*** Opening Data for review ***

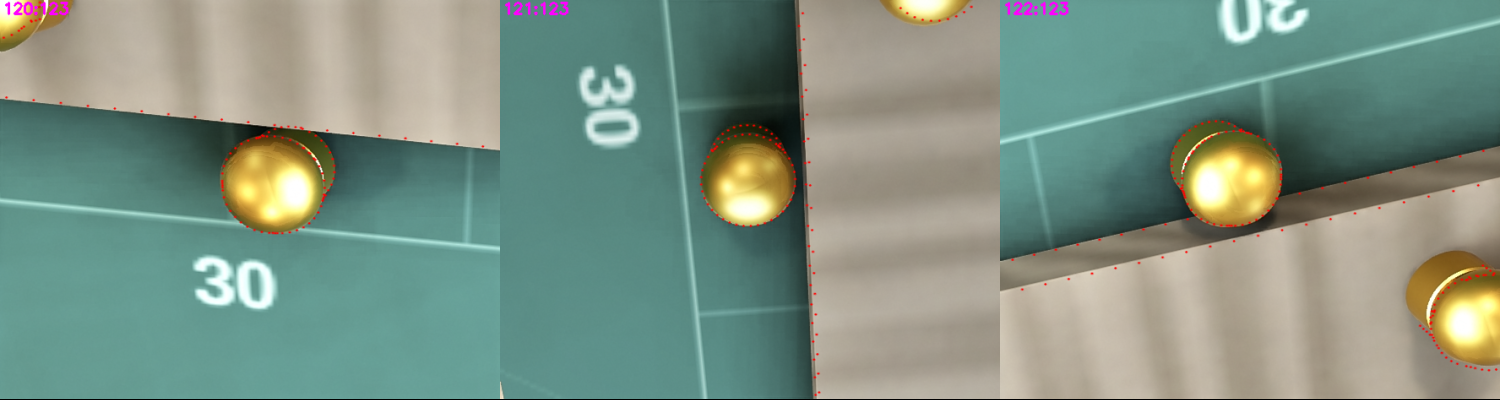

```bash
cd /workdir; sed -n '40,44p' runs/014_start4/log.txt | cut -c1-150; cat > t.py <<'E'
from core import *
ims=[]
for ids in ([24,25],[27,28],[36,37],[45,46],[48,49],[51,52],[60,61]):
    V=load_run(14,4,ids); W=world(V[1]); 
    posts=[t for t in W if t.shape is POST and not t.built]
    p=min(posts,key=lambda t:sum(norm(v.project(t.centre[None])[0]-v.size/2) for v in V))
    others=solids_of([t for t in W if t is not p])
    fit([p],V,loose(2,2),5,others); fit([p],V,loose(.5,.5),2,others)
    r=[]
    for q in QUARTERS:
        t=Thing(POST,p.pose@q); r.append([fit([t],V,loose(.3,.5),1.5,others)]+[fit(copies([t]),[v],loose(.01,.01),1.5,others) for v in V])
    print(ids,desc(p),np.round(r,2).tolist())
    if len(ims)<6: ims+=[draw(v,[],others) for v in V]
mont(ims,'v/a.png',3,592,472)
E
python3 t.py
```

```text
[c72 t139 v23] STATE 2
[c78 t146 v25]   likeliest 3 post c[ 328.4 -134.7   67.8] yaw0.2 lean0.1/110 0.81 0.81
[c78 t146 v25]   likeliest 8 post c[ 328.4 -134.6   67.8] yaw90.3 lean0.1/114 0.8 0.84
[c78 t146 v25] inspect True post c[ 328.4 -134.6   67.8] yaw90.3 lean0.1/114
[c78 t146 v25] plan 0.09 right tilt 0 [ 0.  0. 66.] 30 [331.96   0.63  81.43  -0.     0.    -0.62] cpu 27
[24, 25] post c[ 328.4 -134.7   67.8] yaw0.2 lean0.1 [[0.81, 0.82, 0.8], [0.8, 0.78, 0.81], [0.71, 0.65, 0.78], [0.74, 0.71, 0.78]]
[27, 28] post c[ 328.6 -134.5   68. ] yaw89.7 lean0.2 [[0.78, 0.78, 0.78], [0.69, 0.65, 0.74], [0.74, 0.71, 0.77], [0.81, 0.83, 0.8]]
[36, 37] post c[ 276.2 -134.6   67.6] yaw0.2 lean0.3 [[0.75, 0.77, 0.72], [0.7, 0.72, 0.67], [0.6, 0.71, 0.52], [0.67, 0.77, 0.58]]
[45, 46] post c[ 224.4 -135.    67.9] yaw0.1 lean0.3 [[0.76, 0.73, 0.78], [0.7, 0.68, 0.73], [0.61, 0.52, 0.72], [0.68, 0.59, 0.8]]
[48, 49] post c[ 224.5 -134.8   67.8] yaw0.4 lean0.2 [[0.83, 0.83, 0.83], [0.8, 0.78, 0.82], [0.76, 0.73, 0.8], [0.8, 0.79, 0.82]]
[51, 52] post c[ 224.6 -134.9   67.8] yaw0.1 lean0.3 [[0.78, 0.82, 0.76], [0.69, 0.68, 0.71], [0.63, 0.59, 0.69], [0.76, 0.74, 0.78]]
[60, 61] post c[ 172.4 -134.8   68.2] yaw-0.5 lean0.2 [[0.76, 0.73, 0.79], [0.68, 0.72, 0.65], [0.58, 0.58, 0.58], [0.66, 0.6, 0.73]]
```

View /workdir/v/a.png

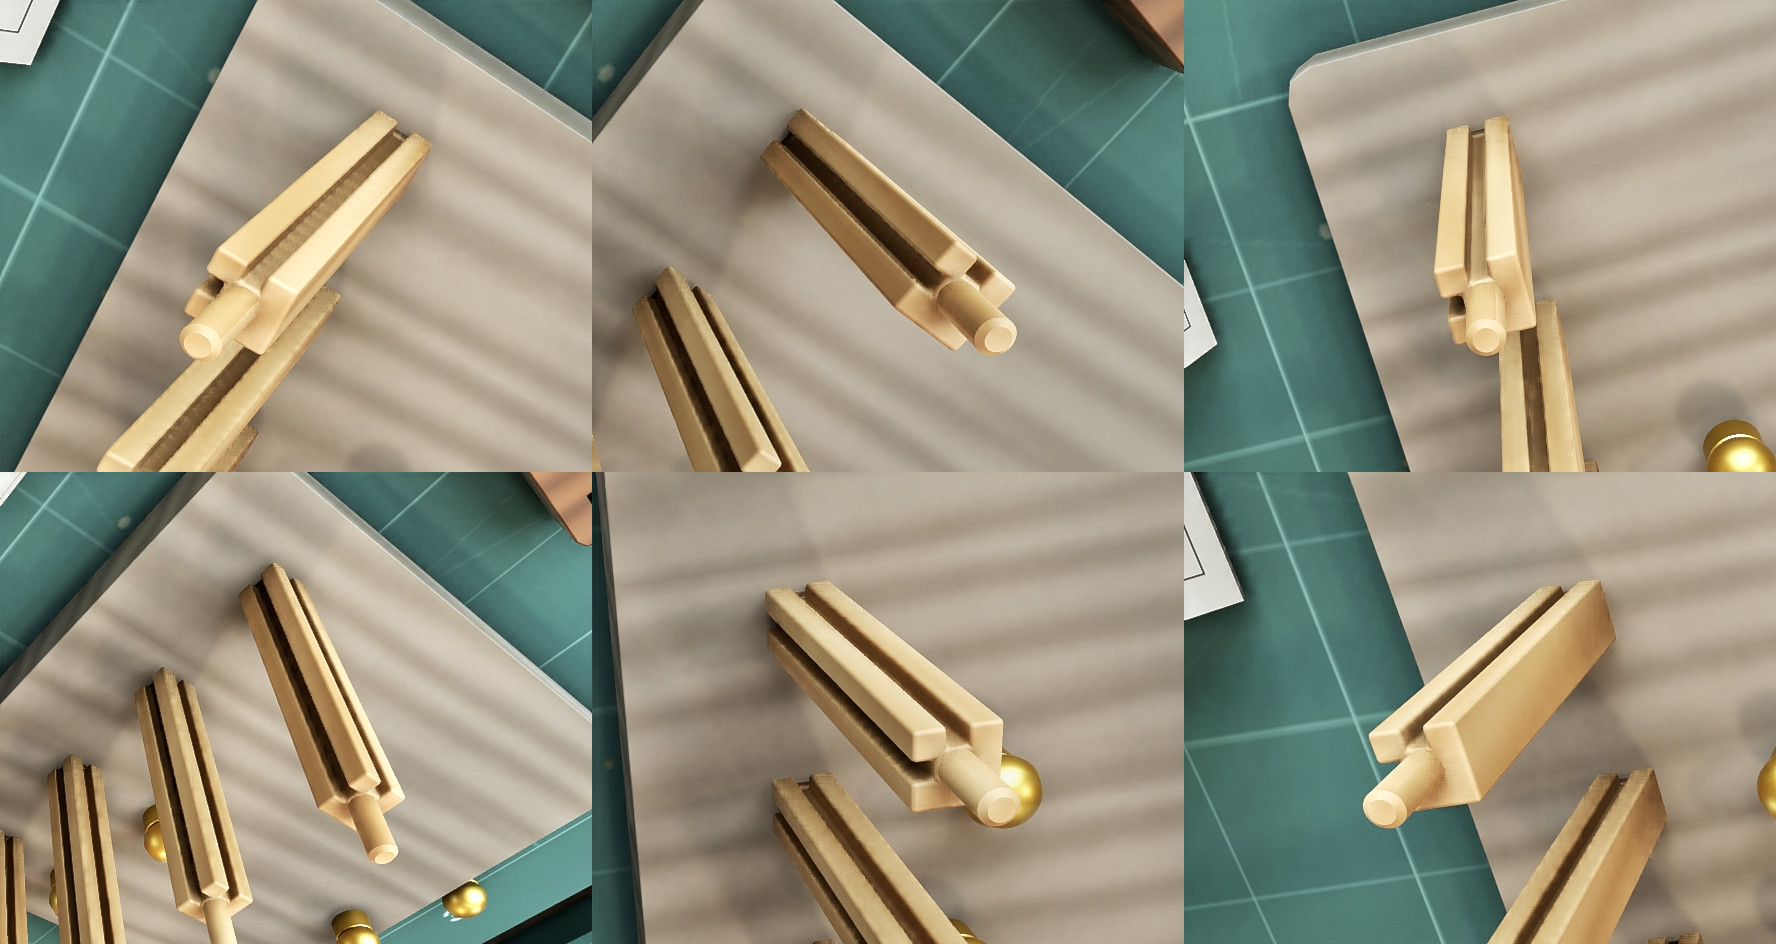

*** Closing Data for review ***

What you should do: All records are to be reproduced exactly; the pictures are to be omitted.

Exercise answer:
```bash
cd /workdir; sed -n '40,44p' runs/014_start4/log.txt | cut -c1-150; cat > t.py <<'E'
from core import *
ims=[]
for ids in ([24,25],[27,28],[36,37],[45,46],[48,49],[51,52],[60,61]):
    V=load_run(14,4,ids); W=world(V[1]); 
    posts=[t for t in W if t.shape is POST and not t.built]
    p=min(posts,key=lambda t:sum(norm(v.project(t.centre[None])[0]-v.size/2) for v in V))
    others=solids_of([t for t in W if t is not p])
    fit([p],V,loose(2,2),5,others); fit([p],V,loose(.5,.5),2,others)
    r=[]
    for q in QUARTERS:
        t=Thing(POST,p.pose@q); r.append([fit([t],V,loose(.3,.5),1.5,others)]+[fit(copies([t]),[v],loose(.01,.01),1.5,others) for v in V])
    print(ids,desc(p),np.round(r,2).tolist())
    if len(ims)<6: ims+=[draw(v,[],others) for v in V]
mont(ims,'v/a.png',3,592,472)
E
python3 t.py
```

```text
[c72 t139 v23] STATE 2
[c78 t146 v25]   likeliest 3 post c[ 328.4 -134.7   67.8] yaw0.2 lean0.1/110 0.81 0.81
[c78 t146 v25]   likeliest 8 post c[ 328.4 -134.6   67.8] yaw90.3 lean0.1/114 0.8 0.84
[c78 t146 v25] inspect True post c[ 328.4 -134.6   67.8] yaw90.3 lean0.1/114
[c78 t146 v25] plan 0.09 right tilt 0 [ 0.  0. 66.] 30 [331.96   0.63  81.43  -0.     0.    -0.62] cpu 27
[24, 25] post c[ 328.4 -134.7   67.8] yaw0.2 lean0.1 [[0.81, 0.82, 0.8], [0.8, 0.78, 0.81], [0.71, 0.65, 0.78], [0.74, 0.71, 0.78]]
[27, 28] post c[ 328.6 -134.5   68. ] yaw89.7 lean0.2 [[0.78, 0.78, 0.78], [0.69, 0.65, 0.74], [0.74, 0.71, 0.77], [0.81, 0.83, 0.8]]
[36, 37] post c[ 276.2 -134.6   67.6] yaw0.2 lean0.3 [[0.75, 0.77, 0.72], [0.7, 0.72, 0.67], [0.6, 0.71, 0.52], [0.67, 0.77, 0.58]]
[45, 46] post c[ 224.4 -135.    67.9] yaw0.1 lean0.3 [[0.76, 0.73, 0.78], [0.7, 0.68, 0.73], [0.61, 0.52, 0.72], [0.68, 0.59, 0.8]]
[48, 49] post c[ 224.5 -134.8   67.8] yaw0.4 lean0.2 [[0.83, 0.83, 0.83], [0.8, 0.78, 0.82], [0.76, 0.73, 0.8], [0.8, 0.79, 0.82]]
[51, 52] post c[ 224.6 -134.9   67.8] yaw0.1 lean0.3 [[0.78, 0.82, 0.76], [0.69, 0.68, 0.71], [0.63, 0.59, 0.69], [0.76, 0.74, 0.78]]
[60, 61] post c[ 172.4 -134.8   68.2] yaw-0.5 lean0.2 [[0.76, 0.73, 0.79], [0.68, 0.72, 0.65], [0.58, 0.58, 0.58], [0.66, 0.6, 0.73]]
```

View /workdir/v/a.png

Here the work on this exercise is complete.